In the Dimension Mixer, we take the output from the Sequence Mixer and we mix the information across the model dimension. This is done by multiplication with a Block Diagonal Linear neural network layer. The weights of this layer are just a Block Diagonal Matrix. Here is a simplified Python implementation of the Block Diagonal Linear Layer:

import torch
import numpy as np
from torch import nn

class BlockDiagonalLinear(nn.Module):
  def __init__(self, blocks=4, hidden_size, intermediate_size):
    self.blocks = blocks
    self.hidden_size = hidden_size
    self.intermediate_size = intermediate_size

    in_size = hidden_size // blocks
    intermediate = intermediate_size // blocks

    self.wweight = nn.Parameter(torch.zeros(blocks, in_size, intermediate))
    self.reset_parameters() # To Kaiming weights

  def forward(self, x):
    batch_shape, n = x.shape[:-1], x.shape[-1]
    batch_dim = np.prod(batch_shape)
    nblocks, q, p = self.weight.shape
    assert nblocks * p == n
    x_reshaped = x.reshape(batch_dim, nblocks, p).transpose(0, 1)
    out = torch.empty(batch_dim, nblocks, q, device=x.device, dtype=x.dtype).transpose(0, 1)
    out = torch.bmm(x_reshaped, self.weight.transpose(-1, -2), out=out).transpose(0, 1)
    return out.reshape(*batch_shape, nblocks * q)

The pseudo code for the Dimension Mixer forward pass is:

y = BlockDiagonalLinear(blocks=4, hidden_size=768, intermediate_size=3072)(x)
y = nn.GELU(approximate='none')(y)
# y = nn.Dropout(p=0.1)(y) # In general we use dropout only during training
y = BlockDiagonalLinear(blocks=4, hidden_size=3072, intermediate_size=768)(y)
y = nn.LayerNorm()(y)
return y

Finishing it up Link to heading

Since we have defined the Sequence and Dimension Mixer, we can now define the M2 Bert Layer:

class M2BertLayer(nn.Module):
  def __init__(self, hidden_size=768, intermediate_size=3072):
    self.sequence_mixer = MonarchMixerSequenceMixer(hidden_size=hidden_size)
    self.dimension_mixer = DimensionMixer(hidden_size=hidden_size, intermediate_size=intermediate_size)

  def forward(self, x):
    x = self.sequence_mixer(x)
    x = self.dimension_mixer(x)
    return x

And to get a BERT model we just stack a couple of M2 Bert Layers, and that is it.

Performance Link to heading

The biggest benefit of M2 Bert is that it achieves 9x the throughput for a sequence length of 4096, and it achieves an 27% parameter reduction while maintaining the same accuracy.

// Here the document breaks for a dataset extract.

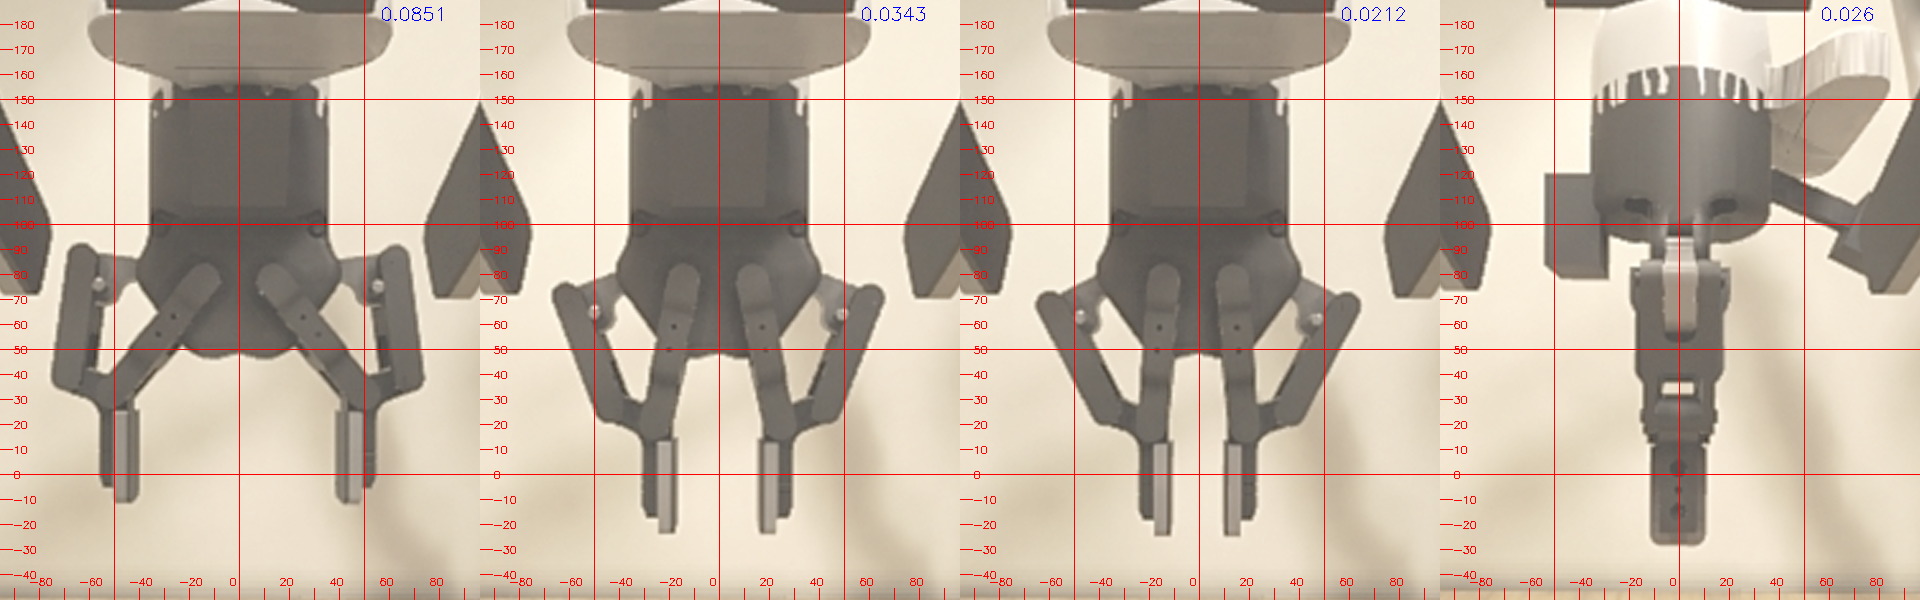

This allows us to train significantly larger models with the same resources.

Conclusion Link to heading

In the past, I read a lot of research about how to speed up or increase the context size of the Encoder part of T5. M2 BERT is a fresh take on to do this, and I cannot wait to see how it will work out in practice. In the meantime I reignited my interest in State Space Models and discovered Hydra which is a Bidirectional extension of Mamba. There is this new trend of combining Attention and State Space Models, an example of which is Samba. In my personal opinion the combination of Hydra and M2 Bert could lead to an exremely powerful and efficient model.